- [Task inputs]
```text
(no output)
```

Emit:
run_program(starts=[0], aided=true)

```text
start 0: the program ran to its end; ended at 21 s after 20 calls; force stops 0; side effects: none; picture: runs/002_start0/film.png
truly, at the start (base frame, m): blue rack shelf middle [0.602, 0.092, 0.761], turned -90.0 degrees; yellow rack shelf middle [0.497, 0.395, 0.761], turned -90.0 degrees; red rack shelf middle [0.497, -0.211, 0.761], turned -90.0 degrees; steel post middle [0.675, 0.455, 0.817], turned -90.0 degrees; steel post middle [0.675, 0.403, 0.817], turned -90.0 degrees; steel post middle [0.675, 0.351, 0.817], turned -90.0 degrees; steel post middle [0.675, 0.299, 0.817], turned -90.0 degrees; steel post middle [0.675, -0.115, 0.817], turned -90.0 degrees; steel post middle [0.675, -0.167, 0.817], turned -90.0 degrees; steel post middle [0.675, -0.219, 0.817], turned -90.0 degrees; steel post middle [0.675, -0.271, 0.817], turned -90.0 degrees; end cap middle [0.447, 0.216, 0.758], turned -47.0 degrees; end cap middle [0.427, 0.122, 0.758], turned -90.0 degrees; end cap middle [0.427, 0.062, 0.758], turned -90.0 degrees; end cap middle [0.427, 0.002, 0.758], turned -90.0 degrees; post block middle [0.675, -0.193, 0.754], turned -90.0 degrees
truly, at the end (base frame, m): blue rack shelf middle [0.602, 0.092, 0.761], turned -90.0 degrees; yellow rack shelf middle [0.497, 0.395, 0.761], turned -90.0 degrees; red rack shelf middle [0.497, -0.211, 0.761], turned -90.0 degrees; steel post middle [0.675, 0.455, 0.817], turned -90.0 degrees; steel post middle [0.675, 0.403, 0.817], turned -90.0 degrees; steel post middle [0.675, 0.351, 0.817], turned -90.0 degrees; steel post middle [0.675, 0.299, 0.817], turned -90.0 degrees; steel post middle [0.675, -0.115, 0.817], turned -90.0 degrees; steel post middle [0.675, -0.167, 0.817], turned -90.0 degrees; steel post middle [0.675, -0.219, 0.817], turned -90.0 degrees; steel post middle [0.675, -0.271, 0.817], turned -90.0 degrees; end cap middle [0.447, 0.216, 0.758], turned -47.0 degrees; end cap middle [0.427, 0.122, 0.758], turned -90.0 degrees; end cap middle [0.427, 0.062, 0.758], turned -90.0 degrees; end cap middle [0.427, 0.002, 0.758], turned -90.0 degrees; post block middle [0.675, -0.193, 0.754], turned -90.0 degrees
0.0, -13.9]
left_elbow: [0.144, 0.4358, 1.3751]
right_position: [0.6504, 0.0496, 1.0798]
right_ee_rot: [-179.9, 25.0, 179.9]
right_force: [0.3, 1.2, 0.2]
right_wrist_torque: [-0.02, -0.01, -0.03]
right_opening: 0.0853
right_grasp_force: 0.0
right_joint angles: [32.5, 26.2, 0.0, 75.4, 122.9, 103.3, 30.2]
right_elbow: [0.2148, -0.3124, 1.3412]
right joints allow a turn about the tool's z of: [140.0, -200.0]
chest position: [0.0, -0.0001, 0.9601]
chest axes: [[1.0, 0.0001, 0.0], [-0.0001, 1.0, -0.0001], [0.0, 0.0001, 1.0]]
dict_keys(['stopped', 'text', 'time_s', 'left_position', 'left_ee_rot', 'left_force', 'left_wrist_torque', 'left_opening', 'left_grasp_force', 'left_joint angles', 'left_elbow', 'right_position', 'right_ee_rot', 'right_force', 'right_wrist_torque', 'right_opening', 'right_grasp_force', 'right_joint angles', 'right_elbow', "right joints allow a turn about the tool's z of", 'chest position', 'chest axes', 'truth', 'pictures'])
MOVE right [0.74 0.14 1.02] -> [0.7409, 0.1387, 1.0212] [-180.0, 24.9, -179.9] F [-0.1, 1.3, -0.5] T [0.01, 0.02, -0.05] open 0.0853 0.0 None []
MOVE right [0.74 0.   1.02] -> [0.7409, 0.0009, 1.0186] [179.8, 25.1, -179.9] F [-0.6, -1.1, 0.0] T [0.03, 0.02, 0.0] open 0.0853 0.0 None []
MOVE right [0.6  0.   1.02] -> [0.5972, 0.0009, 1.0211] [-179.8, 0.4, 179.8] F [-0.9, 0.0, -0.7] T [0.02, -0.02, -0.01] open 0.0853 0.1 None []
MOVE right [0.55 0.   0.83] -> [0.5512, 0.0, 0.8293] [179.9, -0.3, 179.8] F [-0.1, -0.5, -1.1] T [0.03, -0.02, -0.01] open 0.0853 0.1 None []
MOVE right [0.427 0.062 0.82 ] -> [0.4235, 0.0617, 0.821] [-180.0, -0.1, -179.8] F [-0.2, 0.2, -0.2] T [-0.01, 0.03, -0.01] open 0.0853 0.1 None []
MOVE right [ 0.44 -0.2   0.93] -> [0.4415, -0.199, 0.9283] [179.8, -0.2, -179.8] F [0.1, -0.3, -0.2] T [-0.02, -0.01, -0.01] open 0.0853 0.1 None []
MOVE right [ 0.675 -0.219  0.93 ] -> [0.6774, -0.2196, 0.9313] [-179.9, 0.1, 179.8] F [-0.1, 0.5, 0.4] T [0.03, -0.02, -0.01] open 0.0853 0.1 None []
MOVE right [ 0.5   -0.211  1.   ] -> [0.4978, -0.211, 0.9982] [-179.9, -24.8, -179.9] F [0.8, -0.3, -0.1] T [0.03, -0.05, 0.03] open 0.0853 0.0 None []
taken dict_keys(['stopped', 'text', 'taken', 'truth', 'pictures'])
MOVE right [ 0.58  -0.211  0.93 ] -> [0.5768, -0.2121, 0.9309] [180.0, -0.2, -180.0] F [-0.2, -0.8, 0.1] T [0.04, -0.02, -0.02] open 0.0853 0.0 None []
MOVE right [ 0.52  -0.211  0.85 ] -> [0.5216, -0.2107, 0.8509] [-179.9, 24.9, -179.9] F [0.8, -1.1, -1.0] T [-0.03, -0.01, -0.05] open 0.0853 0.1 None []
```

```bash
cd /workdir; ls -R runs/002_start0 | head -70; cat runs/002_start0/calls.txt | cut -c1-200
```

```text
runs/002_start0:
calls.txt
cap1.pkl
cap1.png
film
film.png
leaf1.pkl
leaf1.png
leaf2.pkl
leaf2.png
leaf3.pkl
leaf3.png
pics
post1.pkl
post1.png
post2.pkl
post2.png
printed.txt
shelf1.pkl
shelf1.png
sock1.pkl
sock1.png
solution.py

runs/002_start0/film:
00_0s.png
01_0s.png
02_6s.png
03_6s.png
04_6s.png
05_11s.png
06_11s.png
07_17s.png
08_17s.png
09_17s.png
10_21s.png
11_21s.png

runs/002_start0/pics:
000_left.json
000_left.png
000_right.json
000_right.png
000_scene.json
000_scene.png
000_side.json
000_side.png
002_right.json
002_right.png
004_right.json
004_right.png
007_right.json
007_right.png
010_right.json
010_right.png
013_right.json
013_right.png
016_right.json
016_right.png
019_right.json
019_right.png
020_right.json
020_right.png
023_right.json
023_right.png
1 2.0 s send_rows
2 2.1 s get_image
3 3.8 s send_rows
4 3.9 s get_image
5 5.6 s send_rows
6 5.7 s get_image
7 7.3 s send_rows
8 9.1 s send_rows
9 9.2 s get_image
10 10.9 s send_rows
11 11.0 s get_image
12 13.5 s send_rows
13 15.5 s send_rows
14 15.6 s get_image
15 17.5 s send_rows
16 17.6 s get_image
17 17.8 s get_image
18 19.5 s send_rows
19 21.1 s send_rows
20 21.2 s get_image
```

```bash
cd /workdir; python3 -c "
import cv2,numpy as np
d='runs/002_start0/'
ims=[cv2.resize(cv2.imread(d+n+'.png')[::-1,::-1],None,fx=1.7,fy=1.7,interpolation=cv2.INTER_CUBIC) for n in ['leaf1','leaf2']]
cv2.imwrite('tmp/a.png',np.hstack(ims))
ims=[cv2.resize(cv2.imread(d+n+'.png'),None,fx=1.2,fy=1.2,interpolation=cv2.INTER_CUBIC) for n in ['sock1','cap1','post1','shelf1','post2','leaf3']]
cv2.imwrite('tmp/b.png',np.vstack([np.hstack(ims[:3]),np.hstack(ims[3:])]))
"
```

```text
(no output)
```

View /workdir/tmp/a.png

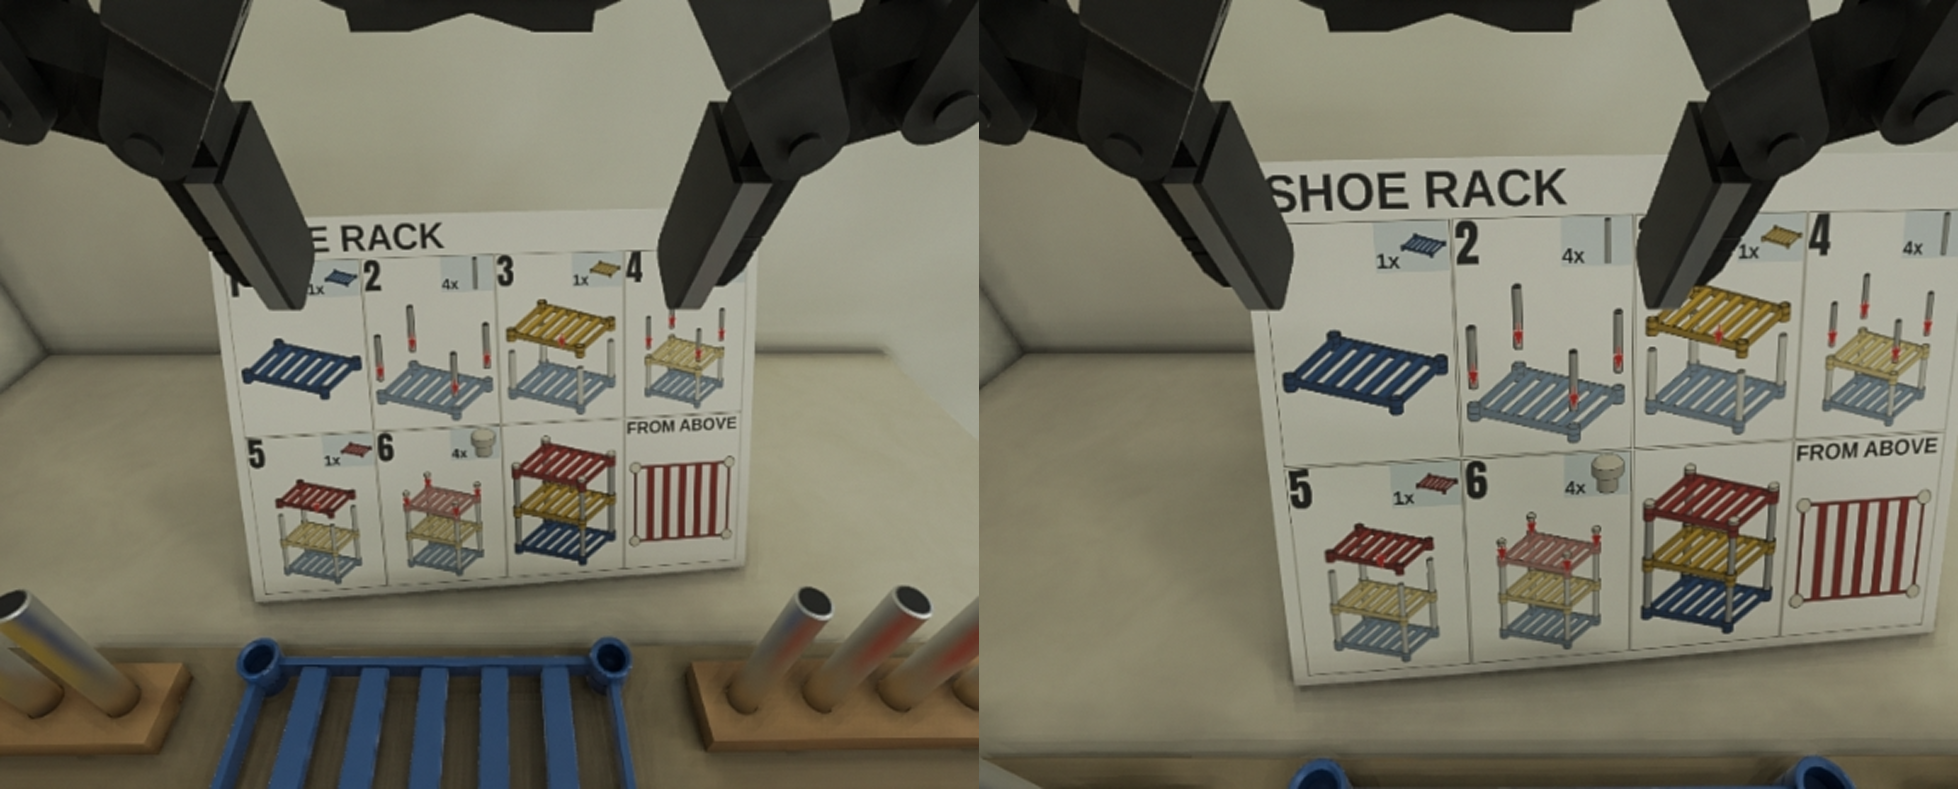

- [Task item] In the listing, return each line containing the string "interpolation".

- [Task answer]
ims=[cv2.resize(cv2.imread(d+n+'.png')[::-1,::-1],None,fx=1.7,fy=1.7,interpolation=cv2.INTER_CUBIC) for n in ['leaf1','leaf2']]
ims=[cv2.resize(cv2.imread(d+n+'.png'),None,fx=1.2,fy=1.2,interpolation=cv2.INTER_CUBIC) for n in ['sock1','cap1','post1','shelf1','post2','leaf3']]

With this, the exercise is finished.